Vote for Hamilton: Petaluma City Councilmember Jane Hamilton wins our endorsement for the 2nd Supervisorial District. Hamilton has the experience the south county needs to help implement complicated transit improvements and nurture the region's fast-growing economy.

A select list of local endorsements

Edited by Greg Cahill

THE PUNDITS, in their infinite arrogance, say you are a faded, jaded electorate. They say you're too dazed by the glare of the presidential sex scandal to recognize that some of the most important decisions about the future of the North Bay will be made Nov. 3 at the ballot box. They predict you'll sit at home that day and watch Melrose Place reruns.

We don't buy that.

Be smart. Get out and vote. Here is a select list of endorsements to help sort through the issues. (For more endorsements, see "A Quick and Dirty Election Guide").

Measures B and C

Reality check. In a perfect world, you'd get public policy and planning processes that please everyone--something that would be all things to all people.

In the real world, you get back-room deals and compromises that often leave a bitter taste in your mouth.

Meet Measures B and C.

A recent public opinion poll found that 79 percent of respondents support Measure B, which calls for construction of two extra freeway lanes, a passenger-rail line, freeway interchange upgrades, bike lanes, and a few other bells and whistles. Yet respondents are just about evenly split over Measure C, an advisory measure authorizing a 1/2-cent sales tax increase over the next 20 years and requesting, but not requiring, that county officials spend the money on the aforementioned transit package. The sales tax measure is expected to raise about $627 million toward $950 worth of transit improvements (federal funds and other revenue sources will cover the rest).

The measures are the culmination of a decade of planning. Most recently, the proposed transit plan was crafted by a coalition of local conservationists (mostly the leadership of Sonoma County Conservation Action), business leaders, and public officials based on recommendations issued in a report by respected transportation consultant Peter Calthorpe.

Even Calthorpe's report shows that the plan is flawed--expect to shave only about 1/10 of the time off your commute after we taxpayers have spent a billion dollars. And opponents, namely the Environmental Defense Fund, argue that the plan is fiscally flawed as well--it underestimates costs and fails to take into account expected cost overruns.

The supes say there's plenty of funding in the tax measures.

Under the pay-as-you-go plan (in which projects are completed as the sales tax revenue accumulates), the EDF estimates, rail operations would not begin until 2015 and the highway widening would not be completed until 2016. If cost overruns occur, or if the public demands faster action, they say, the county may be forced to defer all other improvements and issue costly transit bonds to begin rail service by 2003 and get the extra freeway lanes built by 2005.

And what about that passenger-rail line? Only about a quarter of the increased sales tax revenue has been set aside for the train--about $175 million, barely enough to make one commute run per hour between Santa Rosa and San Rafael--and the plan doesn't accommodate expensive southern storage facilities and other pricey items.
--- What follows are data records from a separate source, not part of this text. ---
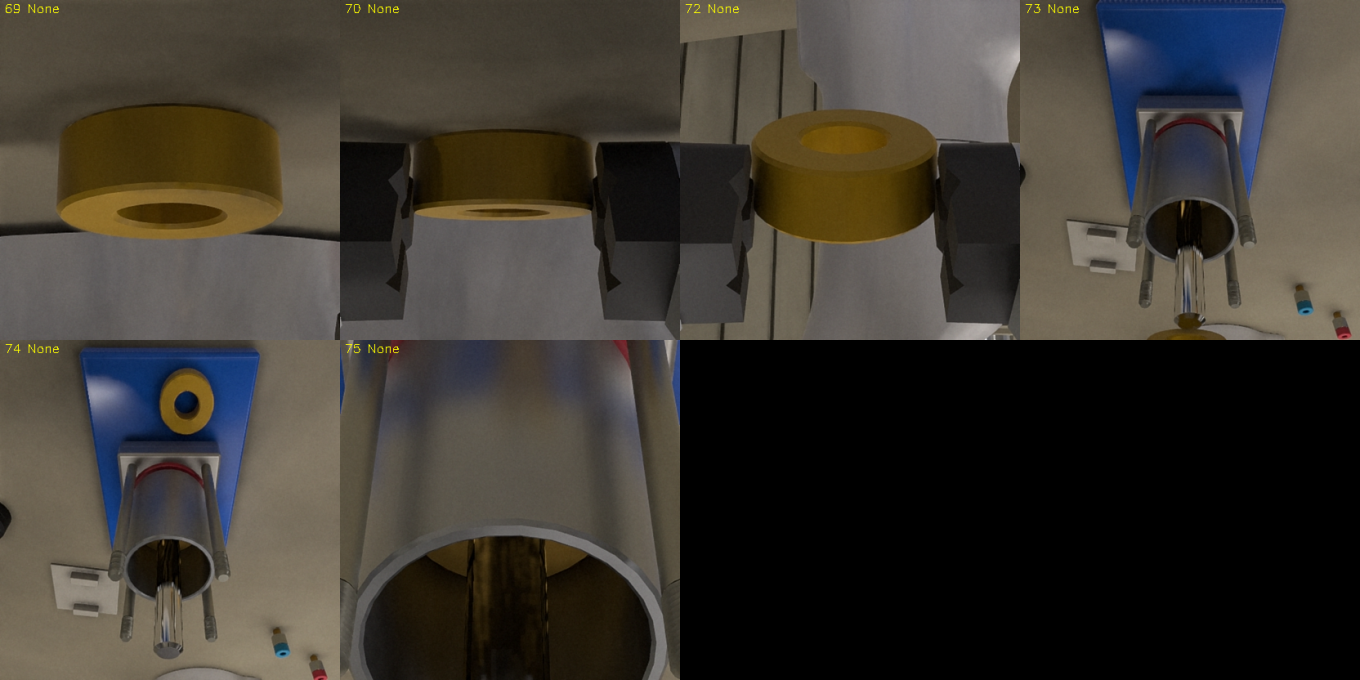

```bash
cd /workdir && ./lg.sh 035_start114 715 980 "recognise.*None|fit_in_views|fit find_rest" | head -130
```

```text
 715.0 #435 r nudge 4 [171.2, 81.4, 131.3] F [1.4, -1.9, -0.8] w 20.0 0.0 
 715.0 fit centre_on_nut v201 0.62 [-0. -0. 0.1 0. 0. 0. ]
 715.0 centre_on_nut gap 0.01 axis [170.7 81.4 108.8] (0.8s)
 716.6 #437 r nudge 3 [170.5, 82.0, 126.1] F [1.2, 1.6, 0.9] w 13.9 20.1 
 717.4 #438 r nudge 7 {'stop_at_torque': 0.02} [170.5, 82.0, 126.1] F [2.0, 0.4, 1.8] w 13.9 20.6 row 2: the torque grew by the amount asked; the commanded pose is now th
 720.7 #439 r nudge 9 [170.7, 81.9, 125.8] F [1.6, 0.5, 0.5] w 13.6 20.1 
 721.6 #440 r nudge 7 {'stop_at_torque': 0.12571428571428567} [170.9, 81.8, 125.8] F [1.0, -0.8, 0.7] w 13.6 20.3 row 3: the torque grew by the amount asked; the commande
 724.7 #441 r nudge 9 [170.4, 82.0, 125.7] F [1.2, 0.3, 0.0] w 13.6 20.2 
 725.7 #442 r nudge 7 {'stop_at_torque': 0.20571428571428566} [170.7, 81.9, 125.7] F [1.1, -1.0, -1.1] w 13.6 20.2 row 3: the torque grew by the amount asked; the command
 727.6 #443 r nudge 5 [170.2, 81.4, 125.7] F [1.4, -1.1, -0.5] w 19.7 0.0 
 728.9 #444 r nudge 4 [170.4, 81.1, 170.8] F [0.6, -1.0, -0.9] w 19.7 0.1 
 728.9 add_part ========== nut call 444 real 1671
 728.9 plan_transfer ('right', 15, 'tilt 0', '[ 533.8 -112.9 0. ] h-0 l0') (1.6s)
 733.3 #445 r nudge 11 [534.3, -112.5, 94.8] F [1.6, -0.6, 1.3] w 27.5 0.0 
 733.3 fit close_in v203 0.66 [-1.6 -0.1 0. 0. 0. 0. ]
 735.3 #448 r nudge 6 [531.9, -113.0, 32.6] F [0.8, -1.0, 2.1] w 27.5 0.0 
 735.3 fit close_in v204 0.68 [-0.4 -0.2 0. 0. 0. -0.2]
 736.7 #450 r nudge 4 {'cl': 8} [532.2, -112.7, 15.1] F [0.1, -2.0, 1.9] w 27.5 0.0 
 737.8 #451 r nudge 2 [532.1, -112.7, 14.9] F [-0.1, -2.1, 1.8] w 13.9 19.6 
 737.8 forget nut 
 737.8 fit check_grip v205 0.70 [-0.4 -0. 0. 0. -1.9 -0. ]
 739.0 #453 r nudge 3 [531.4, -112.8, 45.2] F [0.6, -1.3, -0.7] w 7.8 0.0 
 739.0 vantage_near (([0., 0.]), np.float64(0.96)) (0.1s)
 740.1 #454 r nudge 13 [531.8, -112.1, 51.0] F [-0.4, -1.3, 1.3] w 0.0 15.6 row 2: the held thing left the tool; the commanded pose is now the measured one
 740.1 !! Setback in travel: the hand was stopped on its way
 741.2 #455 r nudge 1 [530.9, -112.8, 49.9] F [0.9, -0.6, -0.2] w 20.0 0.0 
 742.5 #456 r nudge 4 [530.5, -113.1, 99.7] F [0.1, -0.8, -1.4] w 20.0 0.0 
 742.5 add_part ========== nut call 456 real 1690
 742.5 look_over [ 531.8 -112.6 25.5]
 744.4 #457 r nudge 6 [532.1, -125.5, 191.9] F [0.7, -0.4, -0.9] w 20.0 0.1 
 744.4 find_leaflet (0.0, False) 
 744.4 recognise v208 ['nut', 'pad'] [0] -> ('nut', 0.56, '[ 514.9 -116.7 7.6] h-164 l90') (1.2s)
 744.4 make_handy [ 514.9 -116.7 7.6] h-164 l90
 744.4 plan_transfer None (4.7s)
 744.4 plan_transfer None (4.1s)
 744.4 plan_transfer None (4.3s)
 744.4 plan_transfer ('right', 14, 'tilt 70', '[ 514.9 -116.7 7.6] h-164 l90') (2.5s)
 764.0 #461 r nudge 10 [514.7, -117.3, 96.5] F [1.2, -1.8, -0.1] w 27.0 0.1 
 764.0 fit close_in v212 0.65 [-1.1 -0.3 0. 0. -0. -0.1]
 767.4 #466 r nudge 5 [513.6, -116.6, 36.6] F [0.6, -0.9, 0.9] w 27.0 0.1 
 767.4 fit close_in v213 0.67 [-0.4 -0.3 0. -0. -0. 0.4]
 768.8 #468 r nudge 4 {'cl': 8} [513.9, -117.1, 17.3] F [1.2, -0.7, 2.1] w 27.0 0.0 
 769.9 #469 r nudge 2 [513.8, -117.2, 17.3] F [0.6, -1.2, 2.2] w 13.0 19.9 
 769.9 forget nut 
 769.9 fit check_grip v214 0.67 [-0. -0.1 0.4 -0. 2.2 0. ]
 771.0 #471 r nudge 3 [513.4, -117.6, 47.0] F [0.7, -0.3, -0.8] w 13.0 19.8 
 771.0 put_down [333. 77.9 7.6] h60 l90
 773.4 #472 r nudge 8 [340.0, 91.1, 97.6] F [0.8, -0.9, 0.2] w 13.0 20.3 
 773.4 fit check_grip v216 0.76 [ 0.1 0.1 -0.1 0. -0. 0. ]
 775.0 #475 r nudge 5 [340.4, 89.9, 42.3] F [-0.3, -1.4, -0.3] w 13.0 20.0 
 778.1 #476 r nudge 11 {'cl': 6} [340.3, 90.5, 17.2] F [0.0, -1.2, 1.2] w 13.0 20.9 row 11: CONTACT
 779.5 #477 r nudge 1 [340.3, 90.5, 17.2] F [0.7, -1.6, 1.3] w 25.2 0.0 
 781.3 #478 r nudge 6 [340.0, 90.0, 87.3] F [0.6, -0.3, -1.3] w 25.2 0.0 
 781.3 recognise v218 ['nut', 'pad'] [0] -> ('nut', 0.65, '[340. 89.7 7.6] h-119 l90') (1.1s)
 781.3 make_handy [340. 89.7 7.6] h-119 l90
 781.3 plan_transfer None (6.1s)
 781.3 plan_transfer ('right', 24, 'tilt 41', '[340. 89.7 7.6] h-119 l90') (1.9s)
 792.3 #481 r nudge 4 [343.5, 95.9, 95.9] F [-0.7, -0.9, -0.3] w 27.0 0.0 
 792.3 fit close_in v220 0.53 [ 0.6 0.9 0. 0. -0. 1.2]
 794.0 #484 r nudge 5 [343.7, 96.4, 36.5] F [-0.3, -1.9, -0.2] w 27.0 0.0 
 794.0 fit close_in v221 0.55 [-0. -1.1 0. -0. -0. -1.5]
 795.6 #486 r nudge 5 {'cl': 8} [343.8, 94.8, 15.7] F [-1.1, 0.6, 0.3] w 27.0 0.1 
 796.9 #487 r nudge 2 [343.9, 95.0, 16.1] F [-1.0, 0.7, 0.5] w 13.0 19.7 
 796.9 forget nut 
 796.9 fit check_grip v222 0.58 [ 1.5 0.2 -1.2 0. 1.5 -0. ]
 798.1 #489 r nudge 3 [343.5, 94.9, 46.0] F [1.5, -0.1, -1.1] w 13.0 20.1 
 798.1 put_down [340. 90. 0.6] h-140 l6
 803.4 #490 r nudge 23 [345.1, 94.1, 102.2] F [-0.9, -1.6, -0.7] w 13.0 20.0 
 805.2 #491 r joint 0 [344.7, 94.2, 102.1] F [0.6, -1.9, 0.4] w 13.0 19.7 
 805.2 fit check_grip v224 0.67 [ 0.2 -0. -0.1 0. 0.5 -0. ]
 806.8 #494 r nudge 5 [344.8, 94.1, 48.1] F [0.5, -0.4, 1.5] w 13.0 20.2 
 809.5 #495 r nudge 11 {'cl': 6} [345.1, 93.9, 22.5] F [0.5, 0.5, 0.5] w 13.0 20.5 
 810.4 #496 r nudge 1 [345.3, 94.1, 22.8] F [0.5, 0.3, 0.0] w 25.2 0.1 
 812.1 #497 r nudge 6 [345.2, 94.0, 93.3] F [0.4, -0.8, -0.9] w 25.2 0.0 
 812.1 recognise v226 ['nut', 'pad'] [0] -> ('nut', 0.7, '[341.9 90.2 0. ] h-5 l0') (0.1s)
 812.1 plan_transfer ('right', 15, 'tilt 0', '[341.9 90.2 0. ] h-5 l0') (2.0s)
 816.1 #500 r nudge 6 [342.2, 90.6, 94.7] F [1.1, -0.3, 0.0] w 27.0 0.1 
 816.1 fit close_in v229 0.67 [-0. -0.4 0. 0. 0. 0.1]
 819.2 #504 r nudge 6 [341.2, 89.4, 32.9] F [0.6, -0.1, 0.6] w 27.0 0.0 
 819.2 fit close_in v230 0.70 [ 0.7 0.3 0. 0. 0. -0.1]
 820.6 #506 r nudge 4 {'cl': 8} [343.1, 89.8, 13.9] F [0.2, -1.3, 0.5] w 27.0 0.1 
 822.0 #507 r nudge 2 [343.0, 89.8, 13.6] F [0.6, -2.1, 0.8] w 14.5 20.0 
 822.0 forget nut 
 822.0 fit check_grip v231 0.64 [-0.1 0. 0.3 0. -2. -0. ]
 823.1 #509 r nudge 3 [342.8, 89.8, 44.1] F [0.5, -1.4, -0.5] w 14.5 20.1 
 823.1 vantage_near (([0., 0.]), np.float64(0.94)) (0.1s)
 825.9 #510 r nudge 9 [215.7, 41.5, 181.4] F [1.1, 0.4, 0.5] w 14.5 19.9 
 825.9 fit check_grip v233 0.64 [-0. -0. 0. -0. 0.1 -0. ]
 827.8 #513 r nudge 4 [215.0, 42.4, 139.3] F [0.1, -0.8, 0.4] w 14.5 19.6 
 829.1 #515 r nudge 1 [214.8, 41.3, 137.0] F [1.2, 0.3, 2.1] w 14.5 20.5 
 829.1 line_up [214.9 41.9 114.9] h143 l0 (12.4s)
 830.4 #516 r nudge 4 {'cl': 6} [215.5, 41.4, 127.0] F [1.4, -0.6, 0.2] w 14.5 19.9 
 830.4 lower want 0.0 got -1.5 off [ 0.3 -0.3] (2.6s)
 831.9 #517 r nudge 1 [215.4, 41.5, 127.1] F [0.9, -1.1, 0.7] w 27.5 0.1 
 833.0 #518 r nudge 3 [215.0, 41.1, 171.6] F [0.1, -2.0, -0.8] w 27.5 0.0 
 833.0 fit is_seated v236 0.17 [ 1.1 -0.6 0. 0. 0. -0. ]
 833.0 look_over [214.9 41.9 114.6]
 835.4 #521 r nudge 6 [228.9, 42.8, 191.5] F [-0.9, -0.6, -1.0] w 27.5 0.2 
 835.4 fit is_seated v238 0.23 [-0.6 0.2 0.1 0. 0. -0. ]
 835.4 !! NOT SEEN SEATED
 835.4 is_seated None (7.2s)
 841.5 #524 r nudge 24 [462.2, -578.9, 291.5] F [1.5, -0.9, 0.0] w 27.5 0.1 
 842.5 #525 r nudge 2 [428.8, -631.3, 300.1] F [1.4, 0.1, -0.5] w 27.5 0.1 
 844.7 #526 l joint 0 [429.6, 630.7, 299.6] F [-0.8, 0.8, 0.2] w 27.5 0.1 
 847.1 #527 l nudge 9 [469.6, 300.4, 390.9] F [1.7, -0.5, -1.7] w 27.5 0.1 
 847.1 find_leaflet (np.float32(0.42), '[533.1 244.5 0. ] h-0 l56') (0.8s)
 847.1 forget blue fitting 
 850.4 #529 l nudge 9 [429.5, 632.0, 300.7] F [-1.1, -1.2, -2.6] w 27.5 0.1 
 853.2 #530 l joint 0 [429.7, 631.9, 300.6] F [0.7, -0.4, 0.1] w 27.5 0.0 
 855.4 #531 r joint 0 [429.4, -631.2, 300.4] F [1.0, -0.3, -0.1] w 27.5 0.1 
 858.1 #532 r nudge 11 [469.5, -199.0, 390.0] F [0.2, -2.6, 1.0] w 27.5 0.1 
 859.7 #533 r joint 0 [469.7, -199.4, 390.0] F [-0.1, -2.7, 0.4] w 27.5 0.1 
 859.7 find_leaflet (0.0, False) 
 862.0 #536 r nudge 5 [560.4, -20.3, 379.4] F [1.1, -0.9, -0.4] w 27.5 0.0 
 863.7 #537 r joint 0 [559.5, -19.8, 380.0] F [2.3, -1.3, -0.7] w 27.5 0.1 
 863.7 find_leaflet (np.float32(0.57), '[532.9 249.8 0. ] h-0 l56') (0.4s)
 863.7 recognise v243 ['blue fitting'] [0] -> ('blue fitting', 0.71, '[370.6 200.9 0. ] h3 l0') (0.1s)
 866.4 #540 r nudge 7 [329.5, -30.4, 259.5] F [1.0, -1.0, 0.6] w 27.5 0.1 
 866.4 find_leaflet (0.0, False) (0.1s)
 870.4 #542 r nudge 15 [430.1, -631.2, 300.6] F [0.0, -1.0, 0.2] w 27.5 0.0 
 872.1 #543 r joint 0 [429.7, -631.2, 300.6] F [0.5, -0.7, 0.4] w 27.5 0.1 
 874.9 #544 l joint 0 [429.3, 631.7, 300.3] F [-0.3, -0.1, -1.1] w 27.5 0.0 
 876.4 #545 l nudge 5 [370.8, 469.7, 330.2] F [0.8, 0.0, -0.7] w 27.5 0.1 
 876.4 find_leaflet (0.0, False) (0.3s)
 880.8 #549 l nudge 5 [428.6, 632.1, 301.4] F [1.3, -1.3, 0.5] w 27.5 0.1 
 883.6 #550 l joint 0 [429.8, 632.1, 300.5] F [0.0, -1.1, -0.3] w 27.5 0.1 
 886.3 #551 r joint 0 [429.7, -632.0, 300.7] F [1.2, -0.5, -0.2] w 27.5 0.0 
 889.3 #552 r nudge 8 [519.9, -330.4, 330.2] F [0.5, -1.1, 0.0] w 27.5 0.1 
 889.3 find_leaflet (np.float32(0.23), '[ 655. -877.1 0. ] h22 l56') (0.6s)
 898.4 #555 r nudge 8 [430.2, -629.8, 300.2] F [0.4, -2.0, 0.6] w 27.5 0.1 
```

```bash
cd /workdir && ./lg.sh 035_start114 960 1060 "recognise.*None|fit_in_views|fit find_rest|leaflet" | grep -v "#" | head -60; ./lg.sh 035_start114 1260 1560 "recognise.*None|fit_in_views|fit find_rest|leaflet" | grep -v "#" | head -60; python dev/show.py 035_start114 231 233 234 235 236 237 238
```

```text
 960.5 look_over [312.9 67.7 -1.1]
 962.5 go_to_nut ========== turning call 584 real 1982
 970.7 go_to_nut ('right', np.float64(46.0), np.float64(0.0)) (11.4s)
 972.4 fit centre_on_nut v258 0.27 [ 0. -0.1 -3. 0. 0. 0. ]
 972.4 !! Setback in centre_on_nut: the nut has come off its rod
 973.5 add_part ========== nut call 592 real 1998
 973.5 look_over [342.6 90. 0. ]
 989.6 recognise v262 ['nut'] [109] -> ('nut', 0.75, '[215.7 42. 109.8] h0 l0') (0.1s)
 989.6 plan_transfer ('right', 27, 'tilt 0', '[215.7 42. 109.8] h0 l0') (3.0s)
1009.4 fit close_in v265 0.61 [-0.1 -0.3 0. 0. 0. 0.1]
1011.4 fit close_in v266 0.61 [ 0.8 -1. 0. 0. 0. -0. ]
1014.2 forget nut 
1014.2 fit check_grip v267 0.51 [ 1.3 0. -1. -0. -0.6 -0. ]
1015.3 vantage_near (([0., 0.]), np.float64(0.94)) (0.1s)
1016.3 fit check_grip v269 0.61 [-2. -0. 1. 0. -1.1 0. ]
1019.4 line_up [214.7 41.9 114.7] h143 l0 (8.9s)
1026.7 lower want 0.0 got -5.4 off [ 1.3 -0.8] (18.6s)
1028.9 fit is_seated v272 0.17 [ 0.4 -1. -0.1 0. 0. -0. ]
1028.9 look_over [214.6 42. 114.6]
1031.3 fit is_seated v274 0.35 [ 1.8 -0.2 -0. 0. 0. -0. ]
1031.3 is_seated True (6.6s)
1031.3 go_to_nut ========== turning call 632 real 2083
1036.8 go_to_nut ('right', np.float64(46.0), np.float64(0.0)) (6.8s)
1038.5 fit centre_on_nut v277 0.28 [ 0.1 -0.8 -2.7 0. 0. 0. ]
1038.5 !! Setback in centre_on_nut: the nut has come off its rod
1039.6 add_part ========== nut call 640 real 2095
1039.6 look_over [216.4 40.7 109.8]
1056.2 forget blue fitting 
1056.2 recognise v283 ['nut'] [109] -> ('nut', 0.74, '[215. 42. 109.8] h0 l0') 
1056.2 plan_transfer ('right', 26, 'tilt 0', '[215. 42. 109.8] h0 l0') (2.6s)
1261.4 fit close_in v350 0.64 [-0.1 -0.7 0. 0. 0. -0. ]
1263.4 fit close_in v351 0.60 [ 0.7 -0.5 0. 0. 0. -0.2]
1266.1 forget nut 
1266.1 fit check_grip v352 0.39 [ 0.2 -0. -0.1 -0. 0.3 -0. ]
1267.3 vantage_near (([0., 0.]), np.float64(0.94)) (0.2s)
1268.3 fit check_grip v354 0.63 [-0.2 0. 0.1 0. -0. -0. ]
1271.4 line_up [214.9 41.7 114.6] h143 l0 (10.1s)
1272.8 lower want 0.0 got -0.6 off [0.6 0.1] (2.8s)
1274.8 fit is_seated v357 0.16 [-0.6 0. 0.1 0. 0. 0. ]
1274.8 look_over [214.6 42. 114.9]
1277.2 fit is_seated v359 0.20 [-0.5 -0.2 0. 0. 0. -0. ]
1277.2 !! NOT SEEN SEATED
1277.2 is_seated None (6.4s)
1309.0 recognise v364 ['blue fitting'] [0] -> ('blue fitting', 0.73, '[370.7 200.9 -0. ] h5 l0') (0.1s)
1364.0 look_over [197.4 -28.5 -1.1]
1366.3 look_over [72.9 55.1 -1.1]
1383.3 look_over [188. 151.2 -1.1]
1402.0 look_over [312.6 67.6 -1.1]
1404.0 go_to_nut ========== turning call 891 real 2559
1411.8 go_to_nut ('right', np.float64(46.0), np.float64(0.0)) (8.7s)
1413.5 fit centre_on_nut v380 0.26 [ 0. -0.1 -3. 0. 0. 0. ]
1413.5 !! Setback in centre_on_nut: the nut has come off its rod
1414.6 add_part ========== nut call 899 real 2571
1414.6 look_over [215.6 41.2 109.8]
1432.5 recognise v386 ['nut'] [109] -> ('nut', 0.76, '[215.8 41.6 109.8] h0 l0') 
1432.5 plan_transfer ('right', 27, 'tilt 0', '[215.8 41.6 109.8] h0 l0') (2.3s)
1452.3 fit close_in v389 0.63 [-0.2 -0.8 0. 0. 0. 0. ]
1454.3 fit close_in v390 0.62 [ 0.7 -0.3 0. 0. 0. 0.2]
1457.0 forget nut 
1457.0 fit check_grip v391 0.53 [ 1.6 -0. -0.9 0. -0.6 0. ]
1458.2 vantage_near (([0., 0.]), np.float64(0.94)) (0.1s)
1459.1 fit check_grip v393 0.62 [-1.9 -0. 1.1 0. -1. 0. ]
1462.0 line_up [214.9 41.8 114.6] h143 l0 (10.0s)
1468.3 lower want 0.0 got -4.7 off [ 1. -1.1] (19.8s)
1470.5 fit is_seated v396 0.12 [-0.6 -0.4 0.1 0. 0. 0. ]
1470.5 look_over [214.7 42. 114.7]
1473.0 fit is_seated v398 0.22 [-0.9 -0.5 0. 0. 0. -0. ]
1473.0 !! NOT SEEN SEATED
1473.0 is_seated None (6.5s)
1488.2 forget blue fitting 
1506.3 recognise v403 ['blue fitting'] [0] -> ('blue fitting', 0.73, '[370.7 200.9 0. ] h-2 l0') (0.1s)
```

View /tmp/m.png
Indeed, the train is a weak link in the transit plan, since a public opinion poll earlier this year showed that while a majority of respondents favor a passenger-rail service, only 40 percent say they will actually use it and then only if it reaches Larkspur. Here's the problem: At 40 mph, the train will require nearly an hour to travel from Santa Rosa to San Rafael (the proposed rail system won't extend to the Larkspur Ferry to make a San Francisco connection because there's not enough money to fund that stretch), the number of feeder buses from outlying areas will be minimal, and the buses will run infrequently at rush hour.

Not much of a deal, huh?

That said, after a lot of blood, sweat, and tears, Measures B and C still constitute the best plan. For instance, without the money these measures provide it is likely that the existing railway, whose freight operations keep nearly 40,000 trucks a year off Highway 101, will shut down. Even limited rail service is better than none. Also, defeat of the transit plan will deprive the region of $51 million for sorely needed bus improvements and $18 million for bikeways.

We agree with Sonoma County Conservation Action that the rail service should be built first to take advantage of $28 million in state funds that must be used for rail within three years and to lure commuters off the freeway, and we hope that the limited runs are just the first phase of a more complete rail service in the North Bay. We also applaud those conservationists--including members of the EDF, Friends of the River, Greenbelt Alliance, and the Sierra Club--who have either taken a stand against the transit plan or remained neutral (as is the case of the latter two organizations). Their energy and expertise will be needed to fight the bid to mine 6 million tons of gravel from the already damaged Russian River to be used in the freeway paving project, and to find ways to make this plan more workable.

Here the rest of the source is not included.